( from the Bioconductor mailing list; Gordon Smythe)
voom() outputs normalized log-cpm values. Just plot them. Ex.:
v <- voom(y, design)
the log-cpm values are in v$E. To get RPKM:
Take log2CPM values from voom, and subtract log2(GeneLength/1000) from each row, where GeneLength is the effective length of each gene in bases. This will convert the log2CPM values into log2 FPKM.
( from the Bioconductor mailing list; Simon Anders)
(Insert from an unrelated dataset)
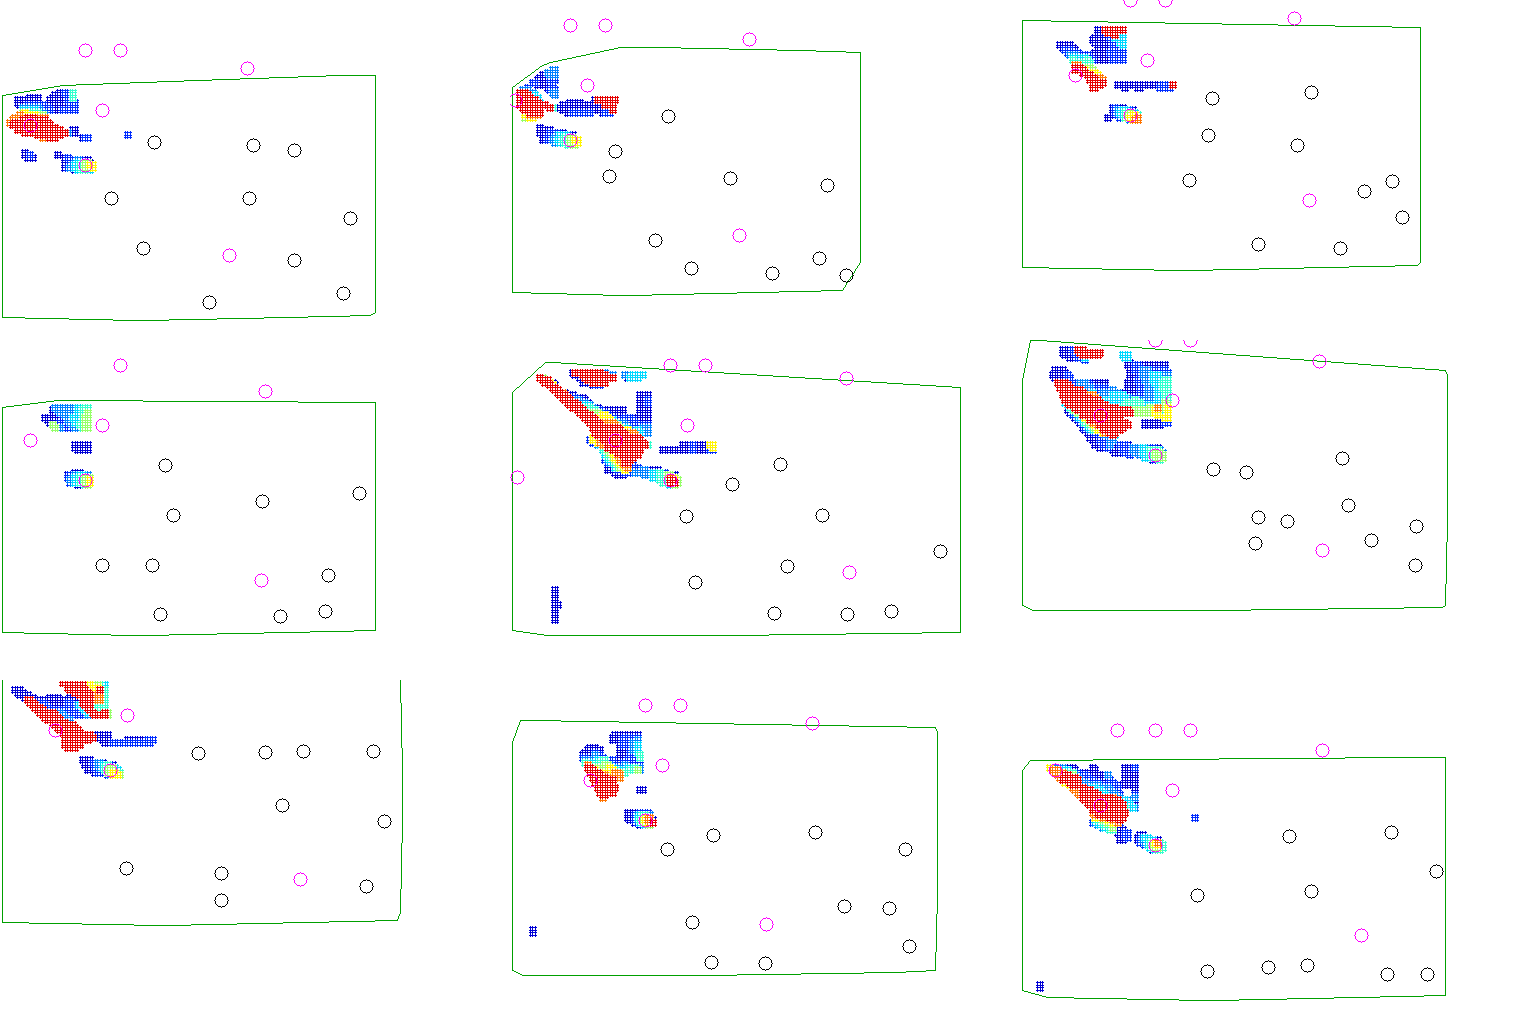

DESeq2 provides a empirical- Bayes style shrinkage estimates of coefficients (i.e., log fold changes) and also estimates standard errors for these coefficients (taken from the the reciprocal curvature of the posterior). Your task is one of the application we had in mind for this.You want to know whether the fold change is zero or nearly zero, and you also want to ascertain that this estimate of a nearly-zero fold change is a precise one. So, to find genes whose absolute log fold change is reliably smaller than some threshold, take all those genes for which the estimated abs log fold change is below the threshold and the standard error is well below the threshold, too.The reason, why I write “below a threshold” rather than “equal to zero”is that it’s biologically unreasonable to assume that a treatment has exactly zero effect on a gene’s expression. Gene regulation is such an interconnected network that, at least in my view, every gene will react ever so slightly to every perturbance, but often, this reaction is too small to be measurable. This is why you should define a threshold for”biologically unlikely to be relevant”. Let’s say, we don’t believe that an expression change of less than 15% (0.2 on a log2 scale) is worth bothering. So, if you might take all genes with abs log2 fold change below 0.2, and furthermore require that the standard error of this log2fold change estimate is below, say, 0.05, than you will get gene with true values well below at least 0.3 or so.In the end, the thresholds won’t matter too much but if you want real p values, this is possible, too: Simply divide the log2 fold change estimates by their standard errors to get z scores (this works because the sampling distribution of our fold change estimates is reasonably close to normal), and do two one-sided tests (TOST) as suggested by Ryan above.